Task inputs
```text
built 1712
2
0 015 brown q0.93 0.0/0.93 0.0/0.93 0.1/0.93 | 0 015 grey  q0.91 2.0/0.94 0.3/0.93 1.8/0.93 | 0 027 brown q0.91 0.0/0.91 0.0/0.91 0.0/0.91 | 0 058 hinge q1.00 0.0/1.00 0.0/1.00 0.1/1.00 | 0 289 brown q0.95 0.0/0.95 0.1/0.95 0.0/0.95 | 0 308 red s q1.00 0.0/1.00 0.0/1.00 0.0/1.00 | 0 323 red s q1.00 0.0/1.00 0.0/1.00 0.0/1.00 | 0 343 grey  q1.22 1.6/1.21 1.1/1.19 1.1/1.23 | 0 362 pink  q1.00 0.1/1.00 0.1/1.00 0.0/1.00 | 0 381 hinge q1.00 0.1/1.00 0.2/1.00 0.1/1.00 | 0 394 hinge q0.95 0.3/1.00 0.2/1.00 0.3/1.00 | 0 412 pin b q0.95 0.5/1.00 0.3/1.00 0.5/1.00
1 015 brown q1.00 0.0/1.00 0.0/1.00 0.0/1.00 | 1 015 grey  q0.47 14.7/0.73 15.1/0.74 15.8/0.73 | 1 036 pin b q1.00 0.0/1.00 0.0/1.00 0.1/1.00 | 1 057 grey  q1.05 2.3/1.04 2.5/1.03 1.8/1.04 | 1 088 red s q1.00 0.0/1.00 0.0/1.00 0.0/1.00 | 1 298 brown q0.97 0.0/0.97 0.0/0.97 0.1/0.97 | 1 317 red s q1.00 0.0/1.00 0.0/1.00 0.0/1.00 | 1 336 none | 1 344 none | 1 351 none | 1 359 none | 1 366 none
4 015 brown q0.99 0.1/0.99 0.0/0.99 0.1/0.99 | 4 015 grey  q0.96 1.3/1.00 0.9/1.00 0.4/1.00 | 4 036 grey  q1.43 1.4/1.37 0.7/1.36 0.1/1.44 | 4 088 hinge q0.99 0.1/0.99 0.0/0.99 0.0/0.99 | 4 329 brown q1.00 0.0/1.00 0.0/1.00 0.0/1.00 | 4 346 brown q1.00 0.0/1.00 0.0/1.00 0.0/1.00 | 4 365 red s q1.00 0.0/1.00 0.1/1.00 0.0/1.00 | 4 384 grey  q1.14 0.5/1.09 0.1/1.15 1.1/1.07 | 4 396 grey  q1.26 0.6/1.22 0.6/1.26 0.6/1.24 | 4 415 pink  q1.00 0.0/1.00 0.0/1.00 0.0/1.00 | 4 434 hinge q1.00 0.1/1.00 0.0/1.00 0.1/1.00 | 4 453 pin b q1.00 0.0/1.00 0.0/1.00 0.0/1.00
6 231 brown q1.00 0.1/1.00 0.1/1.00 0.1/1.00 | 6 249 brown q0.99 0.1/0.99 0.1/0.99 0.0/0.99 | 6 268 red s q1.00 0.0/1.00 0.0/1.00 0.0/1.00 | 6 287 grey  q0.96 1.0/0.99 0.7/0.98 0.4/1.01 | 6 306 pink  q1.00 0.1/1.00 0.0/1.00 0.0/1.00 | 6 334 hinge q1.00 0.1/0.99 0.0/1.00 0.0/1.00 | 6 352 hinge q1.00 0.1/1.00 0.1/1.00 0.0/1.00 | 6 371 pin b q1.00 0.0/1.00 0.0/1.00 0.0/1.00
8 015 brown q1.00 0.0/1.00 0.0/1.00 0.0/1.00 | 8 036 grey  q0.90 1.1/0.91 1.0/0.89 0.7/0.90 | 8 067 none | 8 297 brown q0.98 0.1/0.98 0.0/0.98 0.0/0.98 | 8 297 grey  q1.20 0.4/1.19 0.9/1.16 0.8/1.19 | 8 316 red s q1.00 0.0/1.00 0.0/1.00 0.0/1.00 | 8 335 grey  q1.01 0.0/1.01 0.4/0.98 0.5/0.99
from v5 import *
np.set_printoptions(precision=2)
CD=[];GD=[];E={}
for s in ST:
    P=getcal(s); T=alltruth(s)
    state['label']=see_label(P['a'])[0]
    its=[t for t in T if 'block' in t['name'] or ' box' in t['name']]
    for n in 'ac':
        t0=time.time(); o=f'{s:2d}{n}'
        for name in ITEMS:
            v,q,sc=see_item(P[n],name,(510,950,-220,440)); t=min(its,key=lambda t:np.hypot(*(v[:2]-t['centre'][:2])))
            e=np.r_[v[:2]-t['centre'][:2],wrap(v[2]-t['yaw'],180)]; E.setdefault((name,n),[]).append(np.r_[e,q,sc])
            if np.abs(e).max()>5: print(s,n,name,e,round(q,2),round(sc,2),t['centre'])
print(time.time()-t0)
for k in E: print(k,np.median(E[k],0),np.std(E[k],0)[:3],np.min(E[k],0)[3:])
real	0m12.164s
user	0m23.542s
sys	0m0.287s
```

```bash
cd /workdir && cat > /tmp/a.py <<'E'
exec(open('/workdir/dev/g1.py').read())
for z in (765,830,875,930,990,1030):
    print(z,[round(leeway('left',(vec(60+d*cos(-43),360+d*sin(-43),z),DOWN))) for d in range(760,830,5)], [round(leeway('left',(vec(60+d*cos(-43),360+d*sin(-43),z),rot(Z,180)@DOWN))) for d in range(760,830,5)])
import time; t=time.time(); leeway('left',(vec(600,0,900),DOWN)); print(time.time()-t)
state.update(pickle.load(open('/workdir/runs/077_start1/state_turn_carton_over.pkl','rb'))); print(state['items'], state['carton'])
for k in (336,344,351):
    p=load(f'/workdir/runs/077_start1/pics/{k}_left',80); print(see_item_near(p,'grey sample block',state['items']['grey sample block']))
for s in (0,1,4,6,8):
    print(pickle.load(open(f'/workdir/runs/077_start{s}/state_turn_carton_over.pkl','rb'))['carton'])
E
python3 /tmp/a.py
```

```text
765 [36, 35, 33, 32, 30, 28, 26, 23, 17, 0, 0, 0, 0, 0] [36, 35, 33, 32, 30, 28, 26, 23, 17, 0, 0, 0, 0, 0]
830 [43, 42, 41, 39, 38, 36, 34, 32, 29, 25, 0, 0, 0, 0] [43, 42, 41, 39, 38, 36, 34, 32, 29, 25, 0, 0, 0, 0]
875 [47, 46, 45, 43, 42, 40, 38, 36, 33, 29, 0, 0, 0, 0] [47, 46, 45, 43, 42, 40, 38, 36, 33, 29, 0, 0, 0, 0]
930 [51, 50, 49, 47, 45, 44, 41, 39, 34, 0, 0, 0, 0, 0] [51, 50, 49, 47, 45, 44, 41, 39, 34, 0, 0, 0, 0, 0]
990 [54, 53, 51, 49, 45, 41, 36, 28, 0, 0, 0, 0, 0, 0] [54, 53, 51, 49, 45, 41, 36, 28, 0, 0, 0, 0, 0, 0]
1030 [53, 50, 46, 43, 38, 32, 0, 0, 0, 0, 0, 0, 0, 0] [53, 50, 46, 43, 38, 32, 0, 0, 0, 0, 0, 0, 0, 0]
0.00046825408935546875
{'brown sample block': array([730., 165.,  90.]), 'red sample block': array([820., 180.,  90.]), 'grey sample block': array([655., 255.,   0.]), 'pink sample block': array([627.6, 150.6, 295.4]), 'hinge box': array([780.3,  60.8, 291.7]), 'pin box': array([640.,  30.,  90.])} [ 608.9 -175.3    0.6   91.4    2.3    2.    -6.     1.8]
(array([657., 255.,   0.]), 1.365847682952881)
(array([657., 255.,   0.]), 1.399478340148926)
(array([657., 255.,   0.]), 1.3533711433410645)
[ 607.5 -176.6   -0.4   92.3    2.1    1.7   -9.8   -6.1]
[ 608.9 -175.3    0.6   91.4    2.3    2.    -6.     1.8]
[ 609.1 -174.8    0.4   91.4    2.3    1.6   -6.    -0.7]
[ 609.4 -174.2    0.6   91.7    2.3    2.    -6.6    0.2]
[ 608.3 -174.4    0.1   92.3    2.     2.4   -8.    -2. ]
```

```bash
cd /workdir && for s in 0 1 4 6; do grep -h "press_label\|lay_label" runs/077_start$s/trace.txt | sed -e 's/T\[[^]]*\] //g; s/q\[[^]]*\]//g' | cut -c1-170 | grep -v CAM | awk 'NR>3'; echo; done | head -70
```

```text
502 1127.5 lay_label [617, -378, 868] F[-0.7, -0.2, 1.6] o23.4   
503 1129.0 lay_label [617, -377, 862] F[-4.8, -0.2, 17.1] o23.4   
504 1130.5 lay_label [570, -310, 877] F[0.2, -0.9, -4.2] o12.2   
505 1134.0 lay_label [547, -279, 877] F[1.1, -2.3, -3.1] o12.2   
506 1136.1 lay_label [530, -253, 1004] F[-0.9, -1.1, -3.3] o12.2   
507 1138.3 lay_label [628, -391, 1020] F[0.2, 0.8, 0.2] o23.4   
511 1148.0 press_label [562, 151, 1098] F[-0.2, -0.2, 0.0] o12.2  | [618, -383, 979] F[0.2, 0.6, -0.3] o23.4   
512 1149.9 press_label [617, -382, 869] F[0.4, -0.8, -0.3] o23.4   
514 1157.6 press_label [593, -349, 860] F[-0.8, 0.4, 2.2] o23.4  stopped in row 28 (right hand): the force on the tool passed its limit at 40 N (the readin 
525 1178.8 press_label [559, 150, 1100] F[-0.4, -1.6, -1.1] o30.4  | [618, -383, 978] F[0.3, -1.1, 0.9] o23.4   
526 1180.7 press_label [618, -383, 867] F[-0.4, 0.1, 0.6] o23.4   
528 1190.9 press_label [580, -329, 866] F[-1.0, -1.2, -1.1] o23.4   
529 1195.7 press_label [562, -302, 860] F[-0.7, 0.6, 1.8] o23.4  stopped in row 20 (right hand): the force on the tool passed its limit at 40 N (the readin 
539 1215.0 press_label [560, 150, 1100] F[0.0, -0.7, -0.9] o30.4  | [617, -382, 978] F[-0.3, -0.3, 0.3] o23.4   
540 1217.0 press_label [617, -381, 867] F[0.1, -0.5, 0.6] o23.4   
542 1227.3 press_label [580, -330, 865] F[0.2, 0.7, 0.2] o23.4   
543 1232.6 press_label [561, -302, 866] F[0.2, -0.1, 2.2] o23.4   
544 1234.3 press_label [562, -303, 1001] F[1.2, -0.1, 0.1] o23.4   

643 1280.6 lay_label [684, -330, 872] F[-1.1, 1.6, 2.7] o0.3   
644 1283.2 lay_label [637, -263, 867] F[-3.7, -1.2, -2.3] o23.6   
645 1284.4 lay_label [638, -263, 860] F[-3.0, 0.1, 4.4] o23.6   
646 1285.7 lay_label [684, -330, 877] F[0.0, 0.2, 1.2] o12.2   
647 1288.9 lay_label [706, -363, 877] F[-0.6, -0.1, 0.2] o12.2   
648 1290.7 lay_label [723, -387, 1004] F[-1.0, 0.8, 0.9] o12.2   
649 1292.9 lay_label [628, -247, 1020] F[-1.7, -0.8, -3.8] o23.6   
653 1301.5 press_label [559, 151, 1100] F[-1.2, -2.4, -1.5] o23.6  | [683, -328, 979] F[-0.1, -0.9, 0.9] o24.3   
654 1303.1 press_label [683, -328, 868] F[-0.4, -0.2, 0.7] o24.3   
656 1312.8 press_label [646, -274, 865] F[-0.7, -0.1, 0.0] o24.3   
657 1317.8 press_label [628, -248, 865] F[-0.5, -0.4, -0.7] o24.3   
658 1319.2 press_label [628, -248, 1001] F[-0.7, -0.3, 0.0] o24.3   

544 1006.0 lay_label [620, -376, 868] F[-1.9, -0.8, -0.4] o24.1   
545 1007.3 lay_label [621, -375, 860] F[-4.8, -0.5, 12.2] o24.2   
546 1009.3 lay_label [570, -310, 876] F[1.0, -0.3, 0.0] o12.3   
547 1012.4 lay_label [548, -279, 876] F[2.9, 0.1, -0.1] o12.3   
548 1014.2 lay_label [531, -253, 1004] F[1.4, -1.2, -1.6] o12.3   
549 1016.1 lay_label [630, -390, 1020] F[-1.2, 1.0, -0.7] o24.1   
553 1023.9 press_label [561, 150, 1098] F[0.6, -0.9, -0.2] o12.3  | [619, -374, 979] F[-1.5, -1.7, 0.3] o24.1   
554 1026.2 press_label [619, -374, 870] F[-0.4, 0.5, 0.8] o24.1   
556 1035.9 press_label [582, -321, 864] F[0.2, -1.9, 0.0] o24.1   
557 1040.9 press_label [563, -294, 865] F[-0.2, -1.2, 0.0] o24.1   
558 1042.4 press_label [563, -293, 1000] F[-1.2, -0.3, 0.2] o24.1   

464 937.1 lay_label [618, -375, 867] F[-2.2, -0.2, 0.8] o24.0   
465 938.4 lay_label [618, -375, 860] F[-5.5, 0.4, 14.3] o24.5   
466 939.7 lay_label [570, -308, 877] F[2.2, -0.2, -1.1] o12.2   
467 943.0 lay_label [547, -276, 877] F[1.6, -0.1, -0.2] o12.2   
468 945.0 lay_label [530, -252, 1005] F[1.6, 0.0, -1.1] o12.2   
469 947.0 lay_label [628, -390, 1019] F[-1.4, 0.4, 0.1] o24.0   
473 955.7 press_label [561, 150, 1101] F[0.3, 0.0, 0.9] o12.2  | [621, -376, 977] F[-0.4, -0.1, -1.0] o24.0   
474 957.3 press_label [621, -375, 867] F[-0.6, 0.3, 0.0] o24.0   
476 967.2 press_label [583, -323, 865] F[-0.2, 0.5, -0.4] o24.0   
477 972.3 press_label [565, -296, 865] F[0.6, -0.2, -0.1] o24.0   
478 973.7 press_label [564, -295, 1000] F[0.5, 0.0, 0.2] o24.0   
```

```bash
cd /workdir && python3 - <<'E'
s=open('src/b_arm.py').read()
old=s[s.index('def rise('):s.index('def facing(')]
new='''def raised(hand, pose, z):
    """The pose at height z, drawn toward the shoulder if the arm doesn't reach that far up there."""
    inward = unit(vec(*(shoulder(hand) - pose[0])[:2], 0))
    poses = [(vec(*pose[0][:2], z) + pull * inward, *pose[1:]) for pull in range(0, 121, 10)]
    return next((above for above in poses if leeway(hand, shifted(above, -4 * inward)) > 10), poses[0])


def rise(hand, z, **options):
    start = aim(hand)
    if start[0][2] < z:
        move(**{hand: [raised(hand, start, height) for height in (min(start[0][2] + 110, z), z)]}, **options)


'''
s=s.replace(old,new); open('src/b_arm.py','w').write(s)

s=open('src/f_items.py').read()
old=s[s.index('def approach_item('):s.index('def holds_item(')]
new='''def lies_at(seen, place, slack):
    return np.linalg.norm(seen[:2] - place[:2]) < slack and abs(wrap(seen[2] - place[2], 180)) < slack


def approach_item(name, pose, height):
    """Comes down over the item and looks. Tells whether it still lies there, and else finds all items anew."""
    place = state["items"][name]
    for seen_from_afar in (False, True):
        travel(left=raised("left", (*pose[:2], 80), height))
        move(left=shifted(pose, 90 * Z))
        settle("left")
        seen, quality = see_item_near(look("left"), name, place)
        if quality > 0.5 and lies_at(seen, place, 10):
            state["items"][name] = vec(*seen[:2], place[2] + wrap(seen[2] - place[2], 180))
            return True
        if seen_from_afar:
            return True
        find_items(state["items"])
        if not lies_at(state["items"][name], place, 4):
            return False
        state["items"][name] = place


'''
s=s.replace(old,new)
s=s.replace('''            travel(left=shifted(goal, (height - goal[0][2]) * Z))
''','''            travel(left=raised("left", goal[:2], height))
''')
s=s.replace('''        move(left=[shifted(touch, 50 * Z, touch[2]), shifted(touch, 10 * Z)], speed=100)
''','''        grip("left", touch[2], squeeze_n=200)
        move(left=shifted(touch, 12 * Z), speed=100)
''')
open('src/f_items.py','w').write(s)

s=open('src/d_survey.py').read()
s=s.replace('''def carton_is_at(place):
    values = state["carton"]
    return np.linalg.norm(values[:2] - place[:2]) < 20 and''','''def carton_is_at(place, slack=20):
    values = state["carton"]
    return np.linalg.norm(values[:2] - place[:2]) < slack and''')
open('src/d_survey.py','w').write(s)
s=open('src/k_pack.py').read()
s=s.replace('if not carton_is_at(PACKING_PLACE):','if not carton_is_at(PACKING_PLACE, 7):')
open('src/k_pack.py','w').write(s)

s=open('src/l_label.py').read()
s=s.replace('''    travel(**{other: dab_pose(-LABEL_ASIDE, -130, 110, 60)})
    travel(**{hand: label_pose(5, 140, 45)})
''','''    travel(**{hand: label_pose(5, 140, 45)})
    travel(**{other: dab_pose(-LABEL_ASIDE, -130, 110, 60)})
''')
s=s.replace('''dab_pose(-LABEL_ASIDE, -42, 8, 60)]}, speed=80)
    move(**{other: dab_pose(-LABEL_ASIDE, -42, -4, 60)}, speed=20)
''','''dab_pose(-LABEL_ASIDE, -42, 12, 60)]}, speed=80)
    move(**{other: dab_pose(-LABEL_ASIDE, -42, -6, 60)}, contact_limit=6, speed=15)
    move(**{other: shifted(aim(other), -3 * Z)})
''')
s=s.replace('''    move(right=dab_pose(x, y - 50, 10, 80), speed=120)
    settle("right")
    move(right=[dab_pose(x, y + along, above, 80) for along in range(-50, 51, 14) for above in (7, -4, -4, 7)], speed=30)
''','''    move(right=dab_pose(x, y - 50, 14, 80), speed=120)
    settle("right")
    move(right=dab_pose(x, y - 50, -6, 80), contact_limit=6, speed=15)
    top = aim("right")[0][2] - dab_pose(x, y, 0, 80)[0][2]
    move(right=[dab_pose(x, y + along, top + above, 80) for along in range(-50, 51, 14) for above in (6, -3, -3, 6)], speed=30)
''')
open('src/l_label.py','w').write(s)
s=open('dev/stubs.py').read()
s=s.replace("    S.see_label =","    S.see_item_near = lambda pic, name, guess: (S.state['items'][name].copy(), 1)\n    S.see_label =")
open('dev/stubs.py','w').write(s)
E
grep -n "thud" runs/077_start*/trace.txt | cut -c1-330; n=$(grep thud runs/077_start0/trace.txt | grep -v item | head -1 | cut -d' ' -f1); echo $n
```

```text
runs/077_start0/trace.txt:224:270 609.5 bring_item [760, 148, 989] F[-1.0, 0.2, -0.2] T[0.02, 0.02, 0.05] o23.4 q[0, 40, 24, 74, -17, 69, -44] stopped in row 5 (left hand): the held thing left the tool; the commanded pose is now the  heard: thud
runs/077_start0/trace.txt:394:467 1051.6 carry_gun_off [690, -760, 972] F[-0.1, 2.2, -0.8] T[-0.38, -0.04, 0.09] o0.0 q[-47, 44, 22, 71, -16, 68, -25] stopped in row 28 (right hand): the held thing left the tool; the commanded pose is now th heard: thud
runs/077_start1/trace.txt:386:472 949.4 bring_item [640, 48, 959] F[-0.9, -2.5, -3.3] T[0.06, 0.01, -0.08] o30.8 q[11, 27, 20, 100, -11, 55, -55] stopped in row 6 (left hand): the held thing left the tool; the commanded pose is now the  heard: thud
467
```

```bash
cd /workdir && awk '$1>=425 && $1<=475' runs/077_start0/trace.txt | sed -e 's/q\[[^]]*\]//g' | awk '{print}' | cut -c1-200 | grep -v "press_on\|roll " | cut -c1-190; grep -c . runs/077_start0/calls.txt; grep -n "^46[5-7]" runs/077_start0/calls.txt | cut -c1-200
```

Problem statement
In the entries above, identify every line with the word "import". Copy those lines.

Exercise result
from v5 import *
import time; t=time.time(); leeway('left',(vec(600,0,900),DOWN)); print(time.time()-t)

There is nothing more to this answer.